Ambos estábamos turbados. Lo cierto es que si nos habíamos ignorado más de la mitad de nuestras vidas, ya quedaba poco para intentar arreglar lo que siempre había estado roto. Temía que de un momento a otro mi capacidad de decir algo congruente se iba a esfumar. Me fastidiaba quedarme en manos del superficial sentido del humor de mi hermano. Entonces sonreí mirándole a los ojos. Dije:
- Hace no mucho me desperté muy agitado de un sueño triste. Estoy seguro de que es el último de mis sueños eróticos. Soñé que tuve una erupción propia de un adolescente. Me sentí tan debilitado que me levanté a tomar una aspirina.

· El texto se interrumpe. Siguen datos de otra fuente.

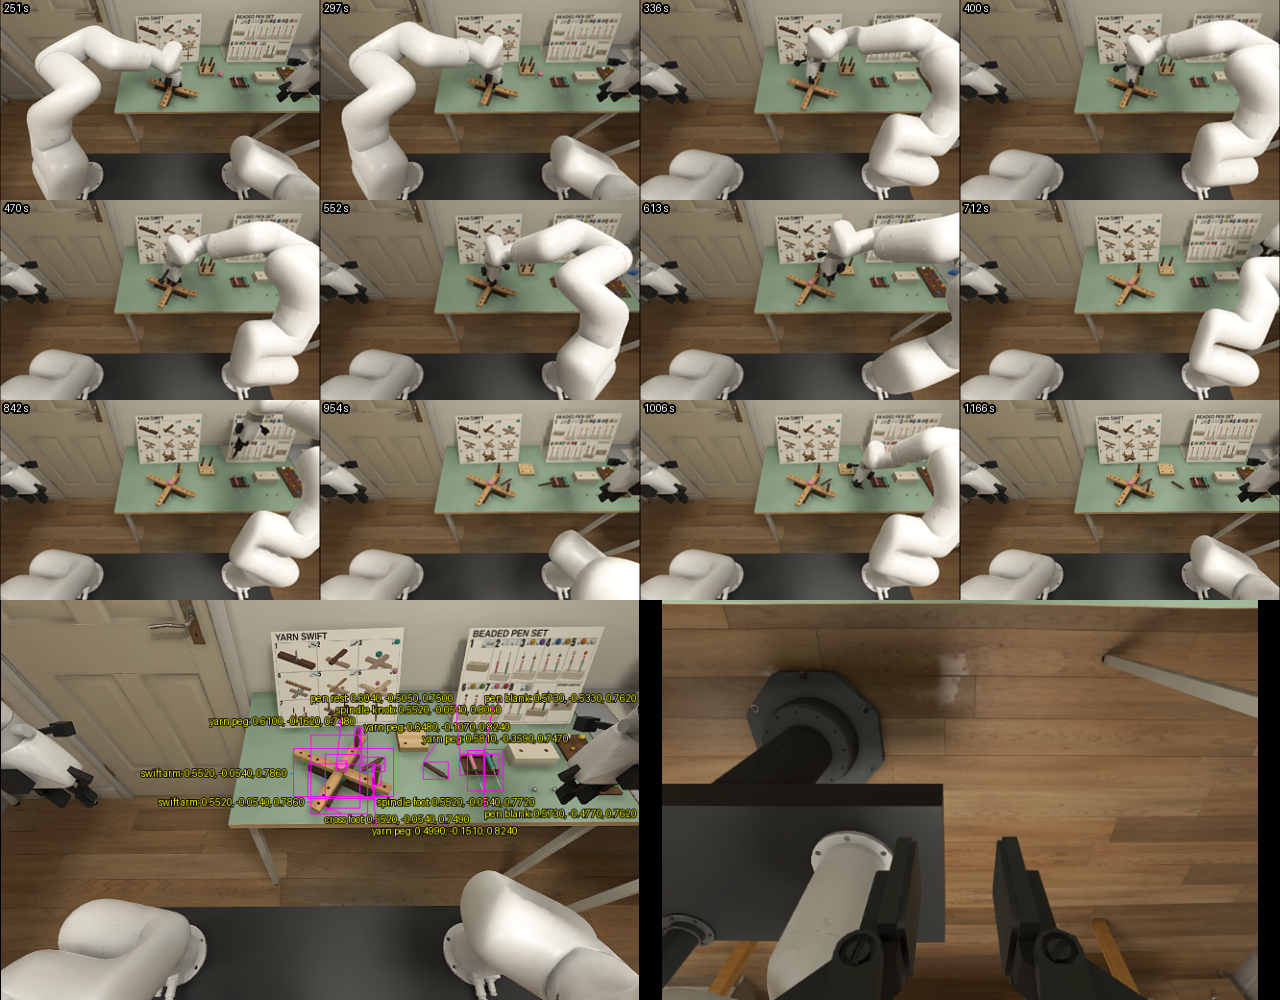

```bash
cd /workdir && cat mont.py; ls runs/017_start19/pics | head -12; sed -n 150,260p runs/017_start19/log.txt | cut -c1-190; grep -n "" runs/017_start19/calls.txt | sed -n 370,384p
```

Me quedé en silencio. Mi hermano bebió su café de un trago. Pidió otro café y una cerveza para mí. El rubor se apoderó de mi rostro. Él se quedó desconcertado. Me arrepentí de mi confesión y por mucho que moví mi cabeza, no hallé ningún punto llamativo para fijar mi mirada. Estuve a punto de levantarme y coger la puerta. Hice un esfuerzo supremo y le miré a los ojos. Aunque a mí me pareció que el mundo se había detenido, no debieron de pasar tres segundos hasta que  me sonrió como cuando yo era un niño. Se rió abiertamente y me contagió. Nos reímos como cómplices de una trastada.
- ¿Manchaste mucho las sábanas?-me preguntó.
- ¿Manchar las sábanas? Yo no manché nada-dije. Me volví a ruborizar hasta las tetas. 
- Entonces fue un sueño casto. Eso no es tener una erupción propia de un adolescente. Más bien es la de un anciano de tu edad. Un espejismo, vaya-dijo.
- ¡Pero si me tuve que tomar una aspirina! Me desperté agotado.
- Sí. A los viejos todo nos cansa. Hasta tener un sueño dentro de un sueño nos abruma.



FIN


Arrigunaga (GETXO), a 22 de diciembre de 2015.